The Most Important Person in any Italian village, town, city is The Mechanic.

And that is where the Galloper is getting and washed by the rains in a parking space outside the mechanic’s capannone waiting for a new pump.

Oh! And today I know that the minimum speed limit on an autostrada is 80 km/h, unless otherwise posted. Reminds me, an appropriate aside…

Before being waved off the road by those two Carabinieri, I rarely gave notice to any of what has got to be… roughly speaking… the 11,256,271 posted road signs encountered on the highways and byways of this land I call home. Today, I actually know what they are, what they mean, for what purpose they have been planted where planted, and the consequences of their existence, such as, avoiding getting squashed by falling boulders, being rammed by a speeding commuter train or, driving off a cliff in a tight S-turn. I have not achieved enlightenment, and far from it… so, sorry to disappoint… however, driving in my 14 year old and polluting Hyundai Galloper has become a tad more entertaining and instructional in these qwtz days. Safer too.

In order to insure my dedicated qwtz study of the 278 pages of the Driver’s License manual and doing the qwtzes is not all for nought, I have developed a bit of a chip. Like ex-cigarette smokers, who have become rabidly anti-smoking, I have been transformed into an ardent proponent of obeying the Rules & Regulations of the Road. I never would have dreamt this possible before. And… EVERYONE needs to grab ahold of the same steering wheel too. No exclusions. I don’t care what their titles are either. Recently, You and I had a verbal tussle on the little highway which connects Codiponte to Civilisation. Back in 1966, it was a mule track. No kidding. We were in his 25 year old and polluting AUDI. At least it’s not a Diesel drinking SUV, like mine. Today, A Scourge of the Earth. Like any right-minded & traditional Italian couple on a Saturday morning, we were on our way to the sooper-dooper Lidl in Aulla to grocery shop…. for him, me, us.
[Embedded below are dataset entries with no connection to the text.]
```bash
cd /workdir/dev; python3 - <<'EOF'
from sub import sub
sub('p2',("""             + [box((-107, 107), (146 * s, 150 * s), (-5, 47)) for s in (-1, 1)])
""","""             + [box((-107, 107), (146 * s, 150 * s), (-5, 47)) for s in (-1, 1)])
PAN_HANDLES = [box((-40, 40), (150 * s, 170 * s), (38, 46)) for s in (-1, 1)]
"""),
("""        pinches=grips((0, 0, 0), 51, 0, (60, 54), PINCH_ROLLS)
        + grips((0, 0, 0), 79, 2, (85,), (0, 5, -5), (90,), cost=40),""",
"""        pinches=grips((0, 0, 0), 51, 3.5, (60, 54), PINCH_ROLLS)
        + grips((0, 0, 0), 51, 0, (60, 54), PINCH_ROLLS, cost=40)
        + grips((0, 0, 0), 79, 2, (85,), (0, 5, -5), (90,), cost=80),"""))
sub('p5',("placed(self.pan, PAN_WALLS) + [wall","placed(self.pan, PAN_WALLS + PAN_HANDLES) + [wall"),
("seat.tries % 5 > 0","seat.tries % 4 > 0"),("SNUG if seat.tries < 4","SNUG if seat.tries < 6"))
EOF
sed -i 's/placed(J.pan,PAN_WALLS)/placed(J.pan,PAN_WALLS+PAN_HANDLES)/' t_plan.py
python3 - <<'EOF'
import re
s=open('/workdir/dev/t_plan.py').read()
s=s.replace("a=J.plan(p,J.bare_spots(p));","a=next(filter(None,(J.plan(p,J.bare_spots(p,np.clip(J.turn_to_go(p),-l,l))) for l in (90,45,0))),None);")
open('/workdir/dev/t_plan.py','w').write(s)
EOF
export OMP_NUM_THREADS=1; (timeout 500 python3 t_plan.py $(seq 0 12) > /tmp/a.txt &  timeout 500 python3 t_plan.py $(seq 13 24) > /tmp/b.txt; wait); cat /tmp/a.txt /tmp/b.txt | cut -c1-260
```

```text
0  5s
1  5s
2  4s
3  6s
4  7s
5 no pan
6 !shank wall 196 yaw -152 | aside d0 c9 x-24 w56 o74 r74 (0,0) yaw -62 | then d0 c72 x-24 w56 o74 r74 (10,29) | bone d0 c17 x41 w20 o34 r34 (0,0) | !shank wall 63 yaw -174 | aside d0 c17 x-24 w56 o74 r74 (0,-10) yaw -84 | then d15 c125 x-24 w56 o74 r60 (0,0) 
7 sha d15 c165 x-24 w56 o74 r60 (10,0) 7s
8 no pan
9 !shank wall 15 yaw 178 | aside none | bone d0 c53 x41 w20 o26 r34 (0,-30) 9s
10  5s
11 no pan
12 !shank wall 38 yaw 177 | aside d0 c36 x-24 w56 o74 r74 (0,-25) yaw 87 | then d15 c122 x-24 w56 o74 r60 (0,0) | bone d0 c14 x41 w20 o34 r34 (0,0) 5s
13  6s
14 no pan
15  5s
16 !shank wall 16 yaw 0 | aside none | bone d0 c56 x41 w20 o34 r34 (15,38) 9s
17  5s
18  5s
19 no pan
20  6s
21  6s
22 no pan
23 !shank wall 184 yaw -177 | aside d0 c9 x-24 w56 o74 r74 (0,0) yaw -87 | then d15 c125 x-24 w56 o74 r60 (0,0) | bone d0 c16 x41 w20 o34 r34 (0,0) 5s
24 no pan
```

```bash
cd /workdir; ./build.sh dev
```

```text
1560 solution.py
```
Our weekend fun. In the short space of less than a kilometer, I noticed You had broken a few crucial Rules of the Road. Excessive speed being il Numero Uno. I pointed this and the other infractions out to him. He did not appreciate it. Told me not to bother him, The Driver. I did not much care for his tone of voice nor la sua presa di posizione. I replied it was My Right as a Passenger to: A) insure my safety; B) safeguard that of the other drivers on the road; and C), if he’d change his uppity attitude, I’d worry about his, The Driver’s, safety too. Nothing doing. So, I had to clearly remind said Driver the posted speed limit… cause it’s different than the one you have to memorise… and, additionally, gestured towards the AUDI’s speedometer, to demonstrate his exceeding the speed limit by a dangerous 12 km/h. And, on a rain slicked road, no less! The cost of my dutiful attention and adherence TO THE DRIVING LAWS was to submit to You’s verbal hysterics for the rest of our journey to Aulla. 22.3 minutes of it. Could have been worse. Instead, had I been The Driver driving, naturally, I would have obeyed all of the many speed limits and other road signs, to do the trip in a pleasant and unriled 34.9 minutes. AND… we would arrive at the Lidl alive for You to shop the Bins of Chance in the middle of the grocery store. You likes to shop, browse, sift through stuff. I have to hunt down things in the Prepared Pasta Department.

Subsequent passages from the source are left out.